Still more simply feel too insecure to ask anything of their employers. Paradoxically, low earners often feel less able to demand pay increases as they and their employers both know that they cannot leave their jobs without suffering significant financial hardship. Union density across the UK also remains low, meaning millions of workers are facing their employers on their own — rather than as an organized group.
And then there’s the impact of austerity, which both directly and indirectly contributed to the problem of low pay.
The indirect impact of austerity on wages runs through investment. Lower investment in the public and private sectors constrained both jobs growth and productivity, each of which have an impact on wage levels.
The direct channel runs through public sector pay. The public sector accounts for a significant share of employment in the UK: the National Health Service alone is the country’s single largest employer. Austerity created permanent downward pressure on the public sector wage bill, and wages in the public sector have grown more slowly than those in the private sector every year since 2010, other than during the pandemic.
The Conservatives attempted to present their cuts to public sector pay as a way to shrink the meddling bureaucracy obstructing the operation of the free market. But austerity hasn’t shrunk the UK public sector’s bureaucracy — it’s just made it less efficient. And, in any case, the salaries of senior bureaucrats are much more likely to have been protected than those of doctors, nurses, and teachers, who have less power relative to their employers.
Today, public sector workers are those being hit hardest by the return to austerity being led by Rishi Sunak and Jeremy Hunt. While non–inflation adjusted pay rose by 6.6 percent in the private sector, it rose by just 2.2 percent in the public sector.
Both public and private sector employees are experiencing real terms pay cuts when accounting for inflation, but it’s much worse for public sector workers. No wonder frontline public sector workers, who have already had to deal with a decade of austerity and the pandemic, are leaving in droves.

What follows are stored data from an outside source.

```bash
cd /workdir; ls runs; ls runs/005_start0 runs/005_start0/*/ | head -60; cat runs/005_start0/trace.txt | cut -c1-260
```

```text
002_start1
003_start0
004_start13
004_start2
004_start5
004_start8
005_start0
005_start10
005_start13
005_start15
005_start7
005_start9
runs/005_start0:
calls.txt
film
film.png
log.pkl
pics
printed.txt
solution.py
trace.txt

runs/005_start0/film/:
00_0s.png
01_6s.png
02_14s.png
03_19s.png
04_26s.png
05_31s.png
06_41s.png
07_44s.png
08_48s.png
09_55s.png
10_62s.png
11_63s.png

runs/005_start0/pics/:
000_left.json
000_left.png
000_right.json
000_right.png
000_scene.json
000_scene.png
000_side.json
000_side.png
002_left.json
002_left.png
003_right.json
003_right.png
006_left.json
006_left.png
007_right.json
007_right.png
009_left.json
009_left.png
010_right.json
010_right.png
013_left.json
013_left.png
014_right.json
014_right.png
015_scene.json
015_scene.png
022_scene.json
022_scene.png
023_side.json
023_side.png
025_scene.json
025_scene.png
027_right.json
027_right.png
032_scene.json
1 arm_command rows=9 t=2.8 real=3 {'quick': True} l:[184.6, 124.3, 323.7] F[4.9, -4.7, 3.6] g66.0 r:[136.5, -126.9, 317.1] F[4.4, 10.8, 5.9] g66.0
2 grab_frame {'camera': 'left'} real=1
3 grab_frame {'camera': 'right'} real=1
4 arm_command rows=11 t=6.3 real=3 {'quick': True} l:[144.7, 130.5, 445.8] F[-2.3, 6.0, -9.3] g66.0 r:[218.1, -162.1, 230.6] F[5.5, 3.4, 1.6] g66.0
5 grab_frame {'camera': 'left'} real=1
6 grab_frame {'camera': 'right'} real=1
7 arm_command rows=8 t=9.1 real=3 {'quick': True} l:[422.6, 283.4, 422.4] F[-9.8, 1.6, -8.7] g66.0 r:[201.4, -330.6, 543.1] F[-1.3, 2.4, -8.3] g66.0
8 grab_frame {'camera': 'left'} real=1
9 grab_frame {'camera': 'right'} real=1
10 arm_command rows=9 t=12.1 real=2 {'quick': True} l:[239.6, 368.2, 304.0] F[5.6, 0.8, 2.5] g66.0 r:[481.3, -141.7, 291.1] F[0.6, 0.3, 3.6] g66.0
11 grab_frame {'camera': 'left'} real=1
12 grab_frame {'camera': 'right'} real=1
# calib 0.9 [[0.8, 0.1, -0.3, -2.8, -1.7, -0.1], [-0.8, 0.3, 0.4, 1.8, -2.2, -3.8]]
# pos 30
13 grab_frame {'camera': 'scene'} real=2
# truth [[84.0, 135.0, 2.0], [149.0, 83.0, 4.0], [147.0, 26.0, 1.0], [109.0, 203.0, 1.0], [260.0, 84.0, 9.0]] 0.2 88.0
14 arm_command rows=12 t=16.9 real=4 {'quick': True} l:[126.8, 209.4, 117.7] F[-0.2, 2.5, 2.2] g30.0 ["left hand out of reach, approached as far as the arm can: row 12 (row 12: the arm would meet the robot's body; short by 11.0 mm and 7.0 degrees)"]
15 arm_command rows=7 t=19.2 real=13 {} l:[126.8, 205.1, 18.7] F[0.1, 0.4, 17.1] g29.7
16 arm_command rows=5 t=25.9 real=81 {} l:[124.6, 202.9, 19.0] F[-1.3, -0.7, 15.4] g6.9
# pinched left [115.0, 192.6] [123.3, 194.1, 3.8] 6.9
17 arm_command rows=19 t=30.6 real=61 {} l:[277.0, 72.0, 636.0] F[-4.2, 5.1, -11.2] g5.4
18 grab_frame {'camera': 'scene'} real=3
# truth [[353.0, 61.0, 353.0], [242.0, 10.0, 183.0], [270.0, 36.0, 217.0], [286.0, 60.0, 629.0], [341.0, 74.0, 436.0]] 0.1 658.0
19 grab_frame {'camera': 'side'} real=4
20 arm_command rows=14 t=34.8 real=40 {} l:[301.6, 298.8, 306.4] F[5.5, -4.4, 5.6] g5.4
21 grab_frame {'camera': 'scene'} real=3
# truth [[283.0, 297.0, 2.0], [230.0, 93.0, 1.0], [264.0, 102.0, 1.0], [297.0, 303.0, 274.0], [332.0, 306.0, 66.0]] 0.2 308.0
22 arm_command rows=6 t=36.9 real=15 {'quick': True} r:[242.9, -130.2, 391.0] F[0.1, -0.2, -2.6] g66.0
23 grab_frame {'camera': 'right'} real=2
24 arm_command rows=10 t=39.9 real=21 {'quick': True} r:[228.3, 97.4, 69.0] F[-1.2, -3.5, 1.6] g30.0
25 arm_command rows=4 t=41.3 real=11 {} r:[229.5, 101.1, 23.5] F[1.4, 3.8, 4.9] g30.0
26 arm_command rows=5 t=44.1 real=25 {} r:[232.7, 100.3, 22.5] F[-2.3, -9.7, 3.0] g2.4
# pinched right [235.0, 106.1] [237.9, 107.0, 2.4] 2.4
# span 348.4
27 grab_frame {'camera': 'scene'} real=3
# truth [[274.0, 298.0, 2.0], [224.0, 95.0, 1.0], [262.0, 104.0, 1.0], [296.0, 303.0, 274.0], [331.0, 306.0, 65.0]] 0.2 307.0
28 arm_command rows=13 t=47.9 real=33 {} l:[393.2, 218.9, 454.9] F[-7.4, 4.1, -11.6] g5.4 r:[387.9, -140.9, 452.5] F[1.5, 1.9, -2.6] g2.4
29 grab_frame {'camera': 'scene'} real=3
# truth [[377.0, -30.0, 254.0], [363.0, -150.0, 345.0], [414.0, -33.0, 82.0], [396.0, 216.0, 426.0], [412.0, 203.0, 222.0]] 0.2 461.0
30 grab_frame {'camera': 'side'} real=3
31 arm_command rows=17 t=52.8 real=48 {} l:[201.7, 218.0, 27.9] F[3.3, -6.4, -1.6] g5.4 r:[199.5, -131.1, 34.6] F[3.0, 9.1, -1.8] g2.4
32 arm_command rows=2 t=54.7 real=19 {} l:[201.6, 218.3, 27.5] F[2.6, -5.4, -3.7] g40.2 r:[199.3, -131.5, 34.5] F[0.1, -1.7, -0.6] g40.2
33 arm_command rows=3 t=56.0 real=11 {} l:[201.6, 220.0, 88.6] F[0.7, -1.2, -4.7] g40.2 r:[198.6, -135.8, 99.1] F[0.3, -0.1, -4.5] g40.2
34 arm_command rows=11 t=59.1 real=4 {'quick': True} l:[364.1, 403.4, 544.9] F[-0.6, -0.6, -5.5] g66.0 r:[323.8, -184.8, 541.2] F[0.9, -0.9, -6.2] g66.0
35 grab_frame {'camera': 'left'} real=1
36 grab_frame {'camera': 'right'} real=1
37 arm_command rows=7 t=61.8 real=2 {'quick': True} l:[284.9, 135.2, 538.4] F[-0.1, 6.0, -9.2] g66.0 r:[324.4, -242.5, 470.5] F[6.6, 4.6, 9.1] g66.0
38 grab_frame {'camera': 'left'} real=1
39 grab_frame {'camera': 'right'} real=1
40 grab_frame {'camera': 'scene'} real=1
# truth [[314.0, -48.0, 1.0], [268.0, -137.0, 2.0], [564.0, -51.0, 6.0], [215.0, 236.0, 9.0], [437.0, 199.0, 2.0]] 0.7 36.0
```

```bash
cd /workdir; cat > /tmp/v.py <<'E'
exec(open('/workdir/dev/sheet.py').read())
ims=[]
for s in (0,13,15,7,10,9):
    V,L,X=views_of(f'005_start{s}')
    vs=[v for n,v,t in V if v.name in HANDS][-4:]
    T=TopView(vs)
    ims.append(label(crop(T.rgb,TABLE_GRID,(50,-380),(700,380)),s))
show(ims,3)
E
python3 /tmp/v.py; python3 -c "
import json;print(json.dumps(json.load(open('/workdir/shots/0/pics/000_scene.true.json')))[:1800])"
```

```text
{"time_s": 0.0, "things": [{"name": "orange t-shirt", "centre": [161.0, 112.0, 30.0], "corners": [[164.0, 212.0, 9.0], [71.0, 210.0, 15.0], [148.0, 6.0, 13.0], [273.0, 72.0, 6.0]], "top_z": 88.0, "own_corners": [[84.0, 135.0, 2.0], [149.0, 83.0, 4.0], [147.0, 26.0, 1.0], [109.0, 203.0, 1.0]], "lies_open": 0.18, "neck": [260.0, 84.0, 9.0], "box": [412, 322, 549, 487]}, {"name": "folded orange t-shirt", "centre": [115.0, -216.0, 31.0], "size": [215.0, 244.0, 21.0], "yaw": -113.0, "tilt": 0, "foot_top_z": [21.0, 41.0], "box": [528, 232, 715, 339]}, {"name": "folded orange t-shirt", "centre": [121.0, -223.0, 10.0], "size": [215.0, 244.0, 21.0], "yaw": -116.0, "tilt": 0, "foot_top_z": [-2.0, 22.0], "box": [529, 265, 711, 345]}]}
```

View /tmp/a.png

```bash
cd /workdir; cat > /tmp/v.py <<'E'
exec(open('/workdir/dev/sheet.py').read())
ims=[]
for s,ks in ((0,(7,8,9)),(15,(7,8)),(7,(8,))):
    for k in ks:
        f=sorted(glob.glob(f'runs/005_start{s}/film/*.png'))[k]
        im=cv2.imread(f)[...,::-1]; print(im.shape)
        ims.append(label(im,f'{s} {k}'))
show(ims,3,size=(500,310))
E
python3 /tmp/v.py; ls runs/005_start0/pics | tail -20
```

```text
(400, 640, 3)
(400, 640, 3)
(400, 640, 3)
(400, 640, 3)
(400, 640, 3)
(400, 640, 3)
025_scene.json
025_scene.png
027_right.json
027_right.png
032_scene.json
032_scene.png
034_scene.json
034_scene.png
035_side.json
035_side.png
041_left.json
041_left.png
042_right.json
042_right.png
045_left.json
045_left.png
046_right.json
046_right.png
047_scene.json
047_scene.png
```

But public sector workers aren’t just leaving their jobs. Many millions more are choosing to fight back instead. And in doing so, they’re providing a much-needed example of how to resist exploitation to their private sector comrades.
Already, the number of days lost to strike action in the UK is the highest it has been in more than a decade. This increase is mostly attributable to strikes organized by unions representing public sector workers, or workers in formerly nationalized sectors like mail and rail.
Nurses, teachers, and many other key workers are coming together to fight back against a government that would have us clap for them instead of paying them properly. With a wave of strikes planned for the winter, the Conservatives are going to struggle to keep the country running without coming to a deal with the major public sector unions.
The government claims that protecting public sector workers from another real-terms pay cut is unaffordable. Yet the Conservatives were quite happy to spend billions during the pandemic bailing out massive corporations and handing dodgy contracts to their friends in the private sector.
Granting public sector workers the wage increases they deserve is not unaffordable. The government has demonstrated that it has the capacity to pay for its priorities while lavishing cash on big business, banks, and landlords during the pandemic.
And raising wages for some of the lowest paid in society would give a much-needed boost to demand as the UK hurtles towards a recession, especially if accompanied by price controls and tax increases for the wealthy to moderate the impact on inflation.
But there is another reason Sunak and Hunt are unlikely to increases wages for public sector workers. The government just doesn’t want to give in to the first real show of strength by British workers in decades because it knows that if these workers win, more will follow their example.